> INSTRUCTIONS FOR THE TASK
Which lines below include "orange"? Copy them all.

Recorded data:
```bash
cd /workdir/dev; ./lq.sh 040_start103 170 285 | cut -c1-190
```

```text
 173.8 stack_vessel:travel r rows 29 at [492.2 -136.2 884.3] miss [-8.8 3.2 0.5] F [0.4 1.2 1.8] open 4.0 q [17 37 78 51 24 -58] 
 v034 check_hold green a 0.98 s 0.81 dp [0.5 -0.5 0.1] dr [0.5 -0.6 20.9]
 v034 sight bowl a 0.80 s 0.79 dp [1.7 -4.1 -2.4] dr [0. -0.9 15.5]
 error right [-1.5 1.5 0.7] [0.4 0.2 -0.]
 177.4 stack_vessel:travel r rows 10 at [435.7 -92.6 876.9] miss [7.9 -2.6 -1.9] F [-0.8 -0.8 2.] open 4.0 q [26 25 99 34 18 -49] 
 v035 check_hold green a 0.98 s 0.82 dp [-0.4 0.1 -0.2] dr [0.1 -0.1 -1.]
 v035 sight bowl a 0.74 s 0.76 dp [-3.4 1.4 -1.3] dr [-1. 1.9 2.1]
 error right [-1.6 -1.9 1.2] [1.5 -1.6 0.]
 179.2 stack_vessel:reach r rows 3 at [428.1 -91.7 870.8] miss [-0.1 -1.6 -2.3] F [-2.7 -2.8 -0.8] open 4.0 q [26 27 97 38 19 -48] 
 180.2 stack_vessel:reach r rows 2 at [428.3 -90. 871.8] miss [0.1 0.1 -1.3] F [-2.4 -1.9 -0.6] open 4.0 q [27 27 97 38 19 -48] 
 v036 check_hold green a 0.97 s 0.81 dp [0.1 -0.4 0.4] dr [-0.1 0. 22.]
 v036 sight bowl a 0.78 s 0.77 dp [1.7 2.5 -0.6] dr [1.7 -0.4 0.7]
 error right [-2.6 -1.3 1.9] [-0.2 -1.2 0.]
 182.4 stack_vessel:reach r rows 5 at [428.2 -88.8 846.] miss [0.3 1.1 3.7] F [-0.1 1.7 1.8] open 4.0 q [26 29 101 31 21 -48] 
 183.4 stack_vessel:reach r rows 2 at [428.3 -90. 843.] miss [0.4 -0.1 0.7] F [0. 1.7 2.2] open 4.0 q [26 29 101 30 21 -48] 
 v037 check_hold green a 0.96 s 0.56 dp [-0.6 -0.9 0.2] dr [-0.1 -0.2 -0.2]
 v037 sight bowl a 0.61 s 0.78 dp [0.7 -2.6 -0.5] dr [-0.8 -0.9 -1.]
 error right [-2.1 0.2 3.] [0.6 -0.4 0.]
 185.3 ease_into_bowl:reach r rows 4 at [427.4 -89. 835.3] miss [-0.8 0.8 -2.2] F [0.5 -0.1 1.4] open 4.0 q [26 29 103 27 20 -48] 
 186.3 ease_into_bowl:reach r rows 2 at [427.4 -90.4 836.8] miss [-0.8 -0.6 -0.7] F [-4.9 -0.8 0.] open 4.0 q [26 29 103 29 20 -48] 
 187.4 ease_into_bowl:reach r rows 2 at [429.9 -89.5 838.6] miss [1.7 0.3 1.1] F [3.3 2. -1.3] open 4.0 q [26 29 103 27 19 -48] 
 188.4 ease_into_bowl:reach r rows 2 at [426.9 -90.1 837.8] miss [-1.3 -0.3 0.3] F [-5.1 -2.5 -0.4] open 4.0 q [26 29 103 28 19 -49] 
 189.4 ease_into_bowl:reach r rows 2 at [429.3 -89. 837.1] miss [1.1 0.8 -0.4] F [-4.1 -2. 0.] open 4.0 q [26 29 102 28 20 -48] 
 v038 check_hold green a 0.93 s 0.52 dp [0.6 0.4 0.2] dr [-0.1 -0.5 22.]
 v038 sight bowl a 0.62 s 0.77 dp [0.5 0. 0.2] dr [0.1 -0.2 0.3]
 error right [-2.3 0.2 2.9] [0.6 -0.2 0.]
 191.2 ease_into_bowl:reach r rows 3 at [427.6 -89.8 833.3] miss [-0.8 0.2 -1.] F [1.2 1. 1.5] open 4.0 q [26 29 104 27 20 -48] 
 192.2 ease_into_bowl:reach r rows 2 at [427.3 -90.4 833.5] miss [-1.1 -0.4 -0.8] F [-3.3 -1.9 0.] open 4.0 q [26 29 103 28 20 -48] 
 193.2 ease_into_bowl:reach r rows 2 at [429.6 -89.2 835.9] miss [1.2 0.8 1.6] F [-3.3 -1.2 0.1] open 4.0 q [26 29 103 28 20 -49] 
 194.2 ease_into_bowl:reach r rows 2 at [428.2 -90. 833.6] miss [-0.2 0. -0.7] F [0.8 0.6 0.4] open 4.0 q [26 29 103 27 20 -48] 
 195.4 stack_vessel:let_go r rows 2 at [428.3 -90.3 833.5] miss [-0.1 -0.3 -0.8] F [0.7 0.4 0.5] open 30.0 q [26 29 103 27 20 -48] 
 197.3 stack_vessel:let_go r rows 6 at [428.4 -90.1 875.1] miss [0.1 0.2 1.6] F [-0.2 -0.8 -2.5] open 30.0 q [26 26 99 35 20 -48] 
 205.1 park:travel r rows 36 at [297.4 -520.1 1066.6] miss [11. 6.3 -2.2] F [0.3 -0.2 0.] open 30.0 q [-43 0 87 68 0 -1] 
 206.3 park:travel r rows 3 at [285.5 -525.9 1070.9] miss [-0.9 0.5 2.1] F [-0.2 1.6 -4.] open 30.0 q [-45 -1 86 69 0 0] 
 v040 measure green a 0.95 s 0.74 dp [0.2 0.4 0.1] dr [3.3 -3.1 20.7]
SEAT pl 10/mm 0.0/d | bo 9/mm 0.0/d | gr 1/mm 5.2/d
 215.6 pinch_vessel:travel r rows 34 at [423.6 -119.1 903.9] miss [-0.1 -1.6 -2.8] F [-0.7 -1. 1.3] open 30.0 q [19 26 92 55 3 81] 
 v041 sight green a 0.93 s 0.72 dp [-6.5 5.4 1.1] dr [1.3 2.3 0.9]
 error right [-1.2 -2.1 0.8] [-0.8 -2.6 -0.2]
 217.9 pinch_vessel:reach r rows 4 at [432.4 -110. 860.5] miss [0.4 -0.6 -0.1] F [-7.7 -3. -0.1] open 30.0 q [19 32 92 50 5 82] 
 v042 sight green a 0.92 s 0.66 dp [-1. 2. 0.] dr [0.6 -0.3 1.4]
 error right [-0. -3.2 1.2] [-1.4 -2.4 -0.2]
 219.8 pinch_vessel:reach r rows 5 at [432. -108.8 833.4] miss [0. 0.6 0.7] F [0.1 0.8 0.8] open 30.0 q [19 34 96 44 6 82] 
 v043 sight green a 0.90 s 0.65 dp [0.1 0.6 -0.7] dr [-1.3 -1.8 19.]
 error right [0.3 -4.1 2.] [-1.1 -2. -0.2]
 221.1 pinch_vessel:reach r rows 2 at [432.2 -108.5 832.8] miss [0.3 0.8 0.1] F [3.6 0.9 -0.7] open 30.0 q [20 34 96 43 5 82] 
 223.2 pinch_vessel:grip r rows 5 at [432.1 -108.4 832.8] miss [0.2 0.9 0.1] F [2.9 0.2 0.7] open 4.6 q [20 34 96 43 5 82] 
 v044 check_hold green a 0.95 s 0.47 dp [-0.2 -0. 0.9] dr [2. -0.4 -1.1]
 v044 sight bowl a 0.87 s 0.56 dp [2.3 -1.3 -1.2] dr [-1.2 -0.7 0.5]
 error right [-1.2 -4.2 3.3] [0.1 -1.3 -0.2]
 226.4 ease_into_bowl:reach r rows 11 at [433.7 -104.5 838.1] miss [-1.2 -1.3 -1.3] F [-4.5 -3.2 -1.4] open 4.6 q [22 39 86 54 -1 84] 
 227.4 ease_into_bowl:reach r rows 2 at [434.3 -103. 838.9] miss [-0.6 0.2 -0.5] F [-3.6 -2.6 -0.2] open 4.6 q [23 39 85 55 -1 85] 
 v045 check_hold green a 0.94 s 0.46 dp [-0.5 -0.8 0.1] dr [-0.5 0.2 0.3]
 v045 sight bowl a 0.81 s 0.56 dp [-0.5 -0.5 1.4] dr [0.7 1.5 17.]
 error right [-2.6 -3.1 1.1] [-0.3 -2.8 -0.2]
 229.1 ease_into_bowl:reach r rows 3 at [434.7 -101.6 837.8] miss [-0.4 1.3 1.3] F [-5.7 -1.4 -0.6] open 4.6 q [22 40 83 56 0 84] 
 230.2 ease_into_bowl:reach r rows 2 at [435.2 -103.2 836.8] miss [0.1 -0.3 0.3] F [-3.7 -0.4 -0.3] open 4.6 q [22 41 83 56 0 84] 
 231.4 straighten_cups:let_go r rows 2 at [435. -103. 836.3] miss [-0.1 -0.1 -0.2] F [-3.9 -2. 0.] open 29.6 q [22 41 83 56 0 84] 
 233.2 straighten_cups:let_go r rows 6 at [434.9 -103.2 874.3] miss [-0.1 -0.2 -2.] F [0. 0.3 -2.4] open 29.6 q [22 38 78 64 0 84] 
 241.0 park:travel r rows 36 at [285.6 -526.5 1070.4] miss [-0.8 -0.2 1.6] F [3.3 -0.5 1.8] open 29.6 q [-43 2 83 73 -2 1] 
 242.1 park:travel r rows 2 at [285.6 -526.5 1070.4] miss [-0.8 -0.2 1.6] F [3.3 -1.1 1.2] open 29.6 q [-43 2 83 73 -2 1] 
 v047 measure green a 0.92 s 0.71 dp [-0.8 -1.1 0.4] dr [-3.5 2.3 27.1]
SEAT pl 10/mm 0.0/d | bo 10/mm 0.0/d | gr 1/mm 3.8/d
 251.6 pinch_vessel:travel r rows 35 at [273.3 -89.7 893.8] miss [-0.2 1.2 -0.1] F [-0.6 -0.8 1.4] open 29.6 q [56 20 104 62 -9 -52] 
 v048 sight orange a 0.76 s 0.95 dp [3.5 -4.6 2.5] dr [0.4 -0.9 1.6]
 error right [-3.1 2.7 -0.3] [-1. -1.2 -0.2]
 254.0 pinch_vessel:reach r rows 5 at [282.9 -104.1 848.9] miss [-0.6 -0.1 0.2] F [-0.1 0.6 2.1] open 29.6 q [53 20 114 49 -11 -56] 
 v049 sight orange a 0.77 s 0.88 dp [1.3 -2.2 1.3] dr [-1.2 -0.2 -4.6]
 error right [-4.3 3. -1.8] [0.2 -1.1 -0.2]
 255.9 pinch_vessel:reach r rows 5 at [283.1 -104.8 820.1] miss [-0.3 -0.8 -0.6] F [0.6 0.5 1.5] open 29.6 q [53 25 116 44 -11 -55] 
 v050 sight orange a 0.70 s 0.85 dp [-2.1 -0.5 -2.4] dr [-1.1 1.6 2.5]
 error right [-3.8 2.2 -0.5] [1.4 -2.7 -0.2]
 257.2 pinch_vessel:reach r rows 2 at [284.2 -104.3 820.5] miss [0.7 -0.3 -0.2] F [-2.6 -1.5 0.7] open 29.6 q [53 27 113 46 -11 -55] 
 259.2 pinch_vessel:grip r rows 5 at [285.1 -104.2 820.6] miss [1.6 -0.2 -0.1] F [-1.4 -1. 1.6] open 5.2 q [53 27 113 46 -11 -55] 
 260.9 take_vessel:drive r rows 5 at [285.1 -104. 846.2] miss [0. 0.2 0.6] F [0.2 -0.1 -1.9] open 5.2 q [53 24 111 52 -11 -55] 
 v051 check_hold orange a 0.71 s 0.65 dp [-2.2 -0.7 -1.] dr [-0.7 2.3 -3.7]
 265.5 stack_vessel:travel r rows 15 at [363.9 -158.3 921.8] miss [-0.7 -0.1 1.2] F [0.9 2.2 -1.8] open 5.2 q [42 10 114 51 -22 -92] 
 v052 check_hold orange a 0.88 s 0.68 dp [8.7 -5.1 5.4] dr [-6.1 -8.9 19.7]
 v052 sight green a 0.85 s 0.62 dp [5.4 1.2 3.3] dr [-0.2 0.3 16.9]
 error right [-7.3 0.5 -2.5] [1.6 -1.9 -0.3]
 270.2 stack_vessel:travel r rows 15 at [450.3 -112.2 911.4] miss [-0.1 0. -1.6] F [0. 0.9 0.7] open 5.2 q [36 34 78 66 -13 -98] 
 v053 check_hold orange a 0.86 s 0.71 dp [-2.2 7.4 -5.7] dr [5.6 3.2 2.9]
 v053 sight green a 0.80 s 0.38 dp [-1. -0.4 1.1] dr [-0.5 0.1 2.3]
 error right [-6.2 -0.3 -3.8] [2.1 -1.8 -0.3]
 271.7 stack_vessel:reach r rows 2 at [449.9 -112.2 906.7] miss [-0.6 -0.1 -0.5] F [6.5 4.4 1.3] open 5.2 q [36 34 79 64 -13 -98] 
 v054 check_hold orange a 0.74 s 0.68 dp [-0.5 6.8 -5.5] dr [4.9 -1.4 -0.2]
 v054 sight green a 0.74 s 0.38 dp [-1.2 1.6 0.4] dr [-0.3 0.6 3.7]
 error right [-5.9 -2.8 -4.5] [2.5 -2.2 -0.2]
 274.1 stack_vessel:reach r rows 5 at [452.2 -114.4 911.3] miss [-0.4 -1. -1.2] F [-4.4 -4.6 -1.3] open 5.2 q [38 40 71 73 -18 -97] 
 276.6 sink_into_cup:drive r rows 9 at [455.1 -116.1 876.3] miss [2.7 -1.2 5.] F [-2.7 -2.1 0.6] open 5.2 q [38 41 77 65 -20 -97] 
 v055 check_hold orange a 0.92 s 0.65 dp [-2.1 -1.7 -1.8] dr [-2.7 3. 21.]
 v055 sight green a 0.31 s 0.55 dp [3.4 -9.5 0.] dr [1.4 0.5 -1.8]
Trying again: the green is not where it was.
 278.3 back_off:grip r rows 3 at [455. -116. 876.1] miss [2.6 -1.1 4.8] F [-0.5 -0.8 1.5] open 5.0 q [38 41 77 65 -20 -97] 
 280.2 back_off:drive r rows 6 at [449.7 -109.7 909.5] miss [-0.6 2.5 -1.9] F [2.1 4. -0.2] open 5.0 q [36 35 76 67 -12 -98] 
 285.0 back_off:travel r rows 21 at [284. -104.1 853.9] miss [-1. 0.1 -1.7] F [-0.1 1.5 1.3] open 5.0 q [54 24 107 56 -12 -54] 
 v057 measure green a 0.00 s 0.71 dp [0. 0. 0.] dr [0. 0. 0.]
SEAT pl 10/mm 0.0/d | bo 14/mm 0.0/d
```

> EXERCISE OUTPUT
 v048 sight orange a 0.76 s 0.95 dp [3.5 -4.6 2.5] dr [0.4 -0.9 1.6]
 v049 sight orange a 0.77 s 0.88 dp [1.3 -2.2 1.3] dr [-1.2 -0.2 -4.6]
 v050 sight orange a 0.70 s 0.85 dp [-2.1 -0.5 -2.4] dr [-1.1 1.6 2.5]
 v051 check_hold orange a 0.71 s 0.65 dp [-2.2 -0.7 -1.] dr [-0.7 2.3 -3.7]
 v052 check_hold orange a 0.88 s 0.68 dp [8.7 -5.1 5.4] dr [-6.1 -8.9 19.7]
 v053 check_hold orange a 0.86 s 0.71 dp [-2.2 7.4 -5.7] dr [5.6 3.2 2.9]
 v054 check_hold orange a 0.74 s 0.68 dp [-0.5 6.8 -5.5] dr [4.9 -1.4 -0.2]
 v055 check_hold orange a 0.92 s 0.65 dp [-2.1 -1.7 -1.8] dr [-2.7 3. 21.]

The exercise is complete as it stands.